A scuba tank contains heliox, a special breathing gas composed of 5.0% oxygen and the remainder helium, for use by divers that spend extended amounts of time at depth underwater. The volume of the tank is 20 L and the pressure within it is 1500 lb/in2. Calculate the mass in grams of each gas in the tank and their partial pressures at 20 degrees celsius.

(Well I have the molar mass of HeO2 at 35 g/mol but do I have to go through the process of turning grams to moles to moles to grams? And I am not entirely sure about the last part whether I am to find the partial pressure or the partial pressure is 20 degrees celsius. Am I overthinking this?)

Perhaps. Partial pressure is what you are to find and you should understand that partial pressure is NOT measured in degrees C but in atm or mm Hg or some other pressure unit.

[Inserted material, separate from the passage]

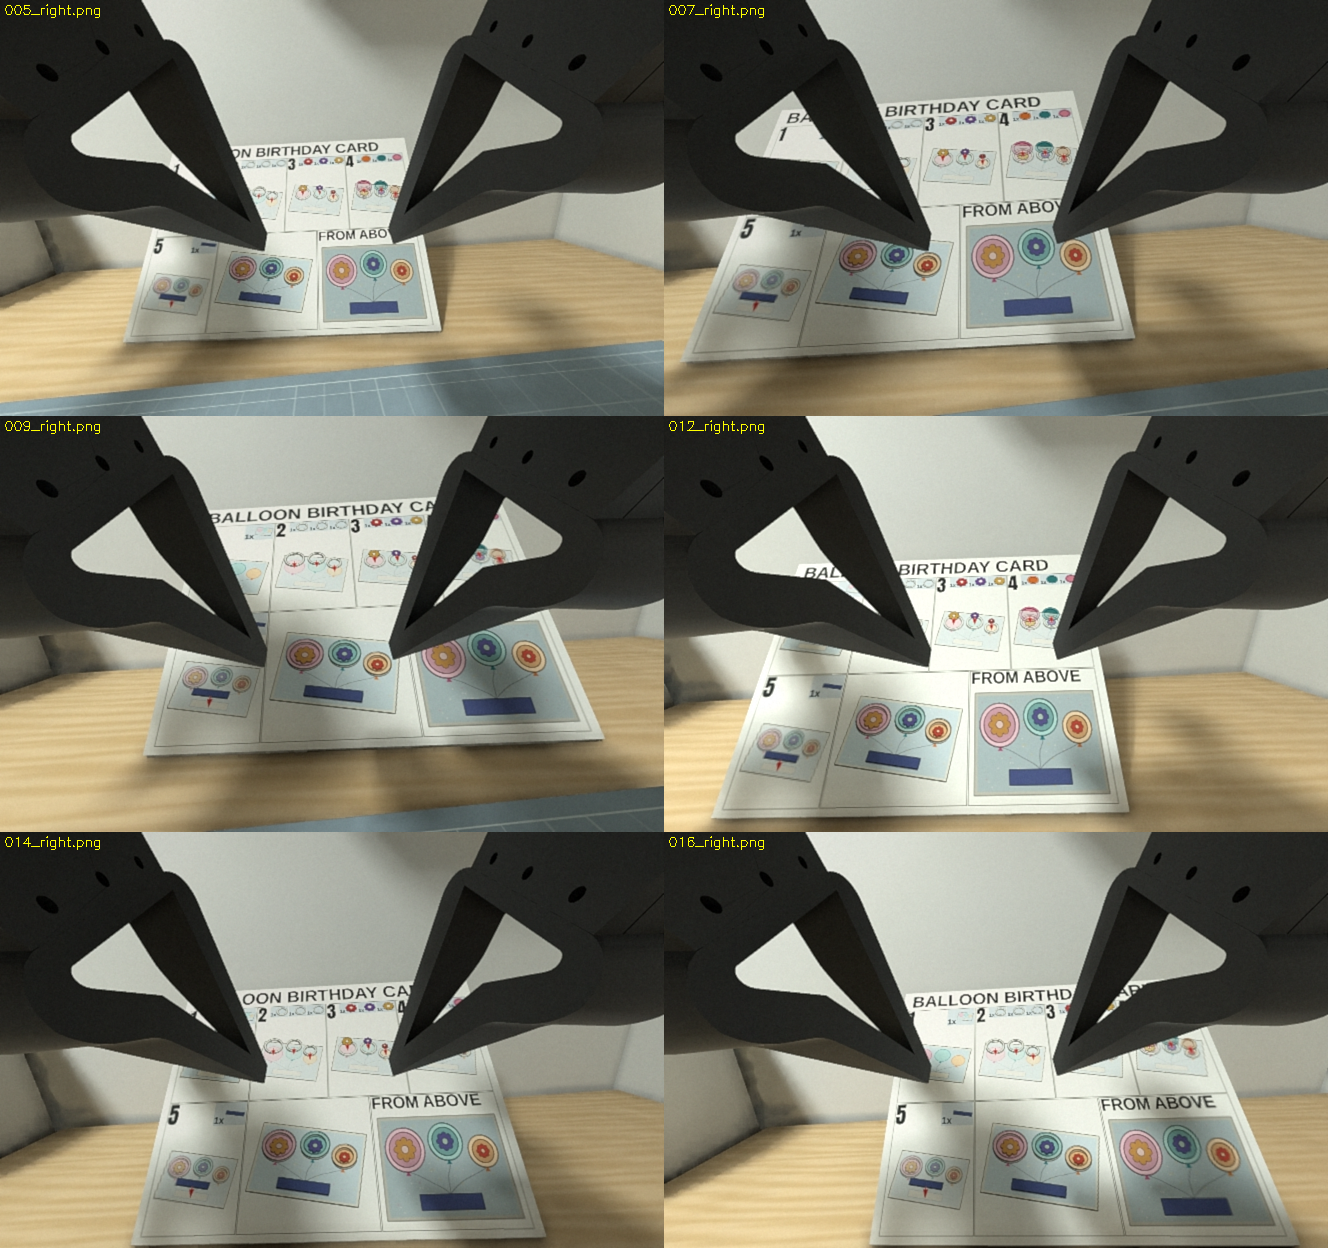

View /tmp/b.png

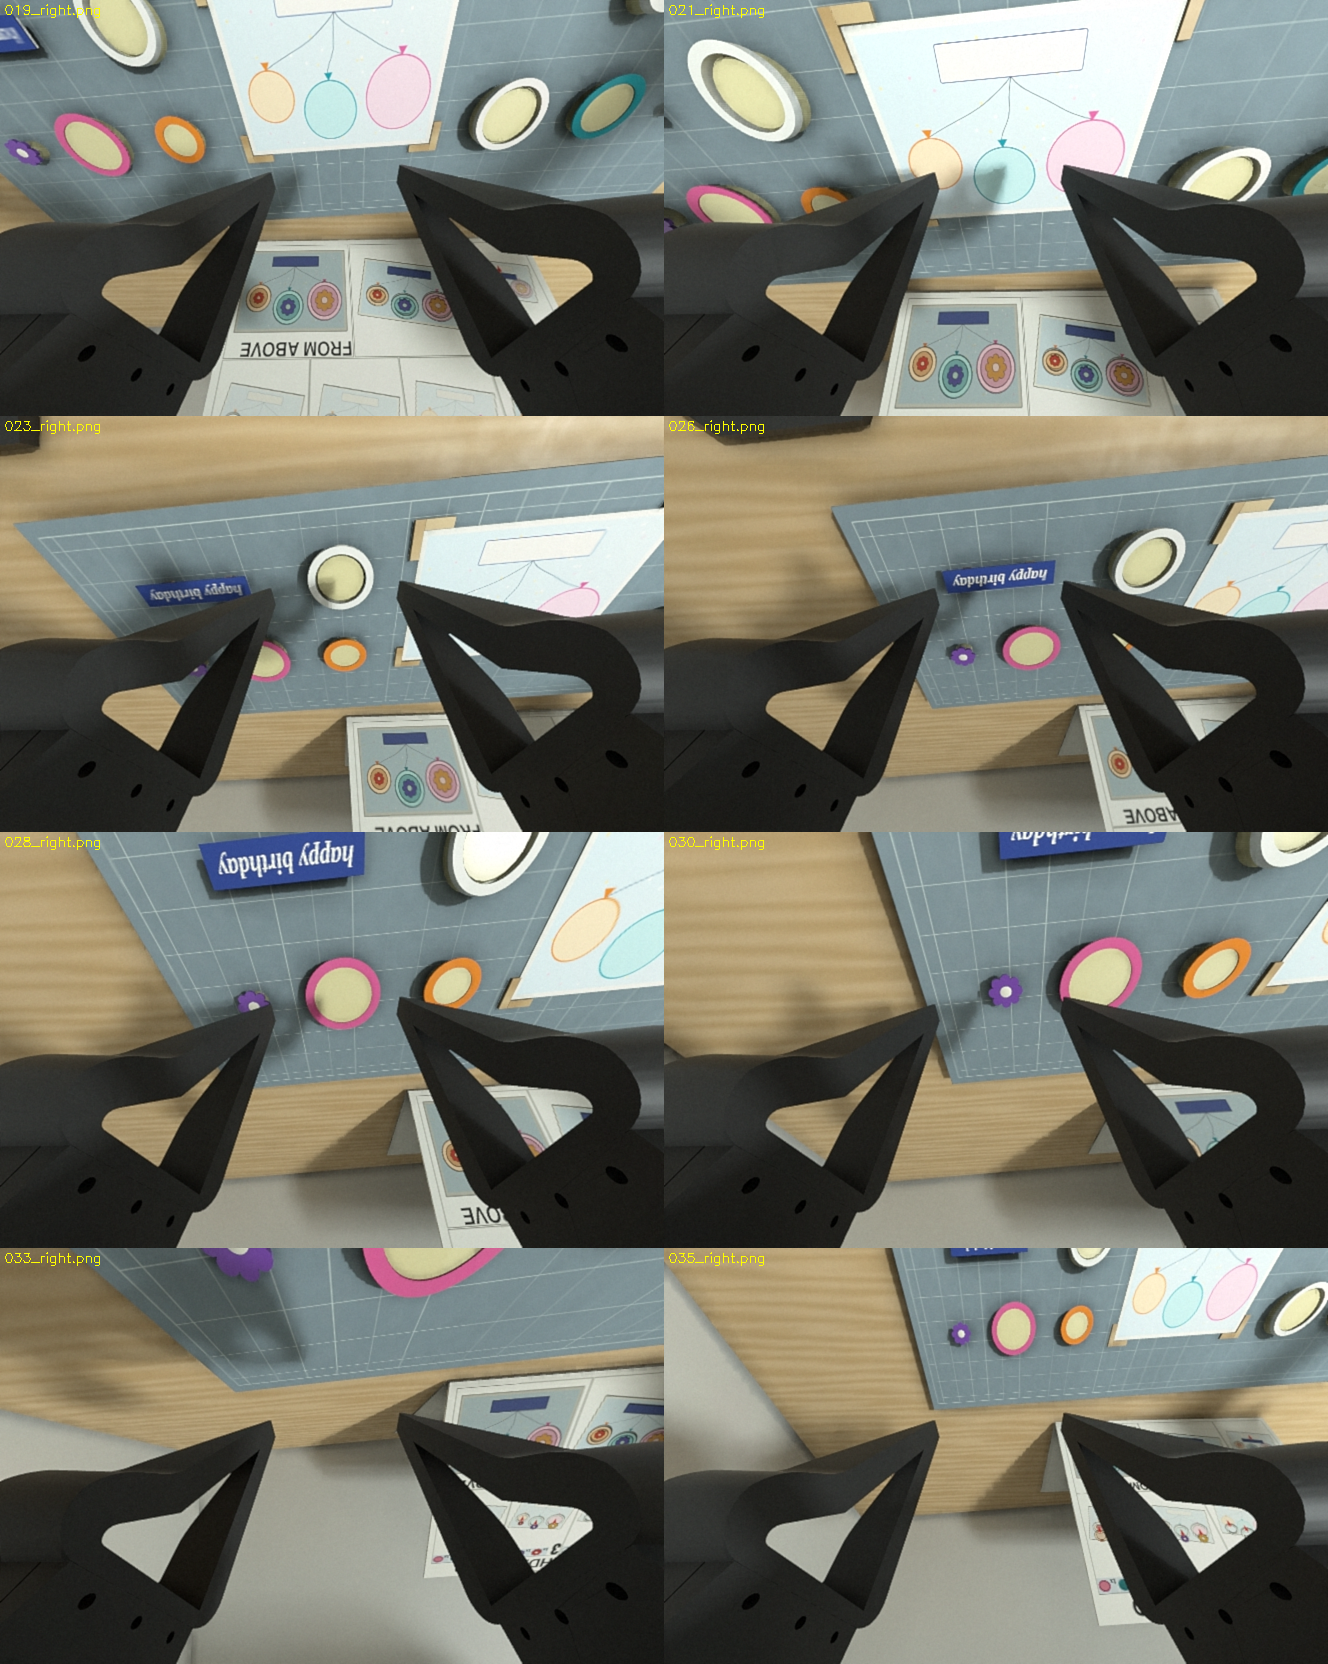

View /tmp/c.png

What you want to do is to convert 1500 lb/in^2 to atm Then use PV = nRT, substitute with the conditions listed and solve for n = number of mols (total) of the mixture. 5% times that will tell you how much He is there and the difference (or 95%) = mols O2. After you know mols you can go one of two ways.

1. Resubstitute individual mols and the other conditions into PV = nRT and solve for pHe and the same thing with mols O2 to find pO2.

2. OR you may convert mols He and mols O2 to mole fractions.
XO2 = mols O2/total mols.
XHe = mols He/total mols.
Then pO2 = XO2*Ptotal
and pHe = XHe*Ptotal

To calculate the mass of each gas in the scuba tank, you need to convert the given volume (20 L) and pressure (1500 lb/in2) into moles of gas. Since you already know the molar mass of Heliox (35 g/mol), you can directly calculate the mass in grams of each gas using the ideal gas law equation:

PV = nRT

Where:
P = pressure (in atm)
V = volume (in L)
n = number of moles
R = ideal gas constant (0.0821 L(atm)/(mol·K))
T = temperature (in Kelvin)

First, you need to convert the pressure from lb/in2 to atm. 1 lb/in2 is equal to 0.068046 atm. So, the pressure is 1500 x 0.068046 = 102.069 atm.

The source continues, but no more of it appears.